The CBO staff contact is Mark Hadley. This estimate was
approved by Peter H. Fontaine, Deputy Assistant Director for
VII. SECTION-BY-SECTION ANALYSIS
Section 1. Short title
Section 2. Women-owned businesses
Women-owned businesses are added to the list of concerns
eligible for the larger guaranteed loan in order to meet
selected public policy goals.
Section 3. Maximum debenture size
The maximum loan guarantee size is increased from $750,000
to $1,000,000 for regular 504 borrowers. The guarantee ceiling
on loans that meet the public policy goals is increased from
$1,000,000 to $1,300,000.
Section 4. Fees
In order to fund the Financing Account (loss reserve) for
the 504 program, it is necessary for the borrowers, CDCs, and
the participating banks to pay fees to the Federal government.
The participating bank pays a one-time fee, and the borrower
and CDC pay annually a percentage of the outstanding balance of
the 504 loan. The bill allows the fees to be collected through
September 30, 2003.
Section 5. Premier Certified Lenders Program
The Premier Certified Lenders Program demonstration program
is granted permanent status. Under current law, the
demonstration program will terminate on September 30, 2000.
Section 6. Sale of certain defaulted loans
The bill requires SBA to give any CDC with contingent
liability 90 days notice prior to including a defaulted loan in
a bulk sale of loans. No loan may be sold without permitting
prospective purchasers to examine SBA records on the loan.

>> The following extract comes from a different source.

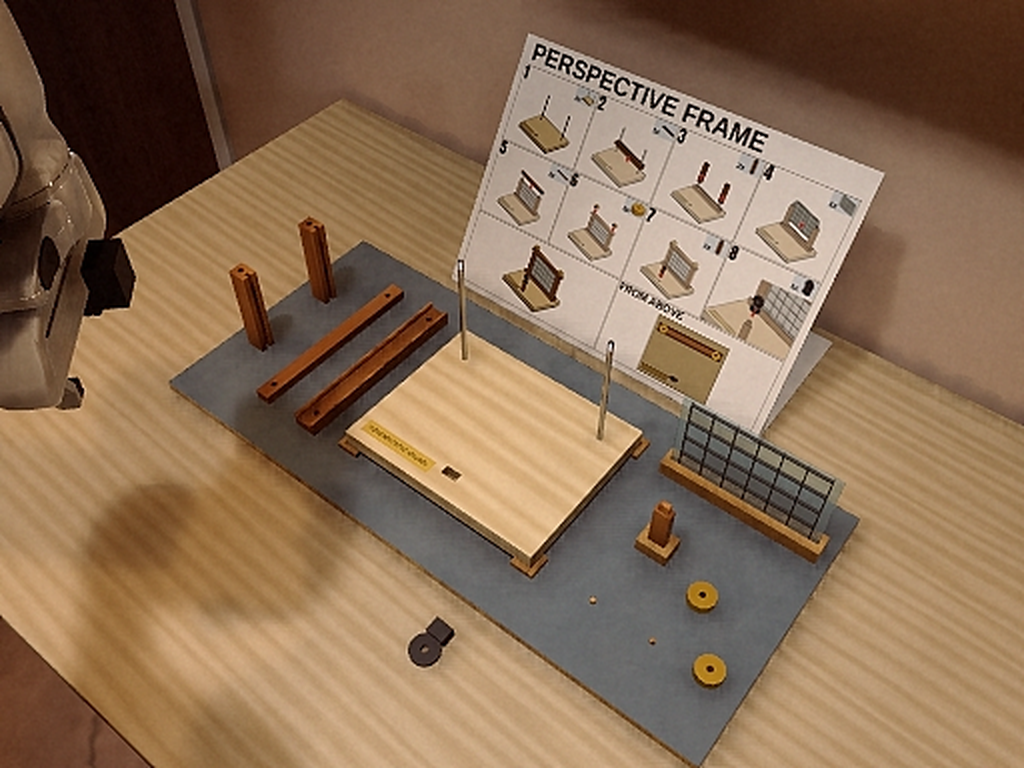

Section 7. Loan liquidation
The bill adds a new section 510 to the Small Business
Investment Act of 1958 to create a permanent program permitting
CDCs to carry out the liquidation of defaulted loans. This
permanent program replaces the pilot program authorized by the
Small Business Reauthorization Act of 1997 (P.L. 105-135).
Section 8. Funding levels for certain financings under the Small
Business Investment Act of 1958
Establishes the following funds levels for the 504 program:
$4,000,000,000 in Fiscal Year 2001, $5,000,000,000 in Fiscal
Year 2002, and $6,000,000,000 in Fiscal Year 2003.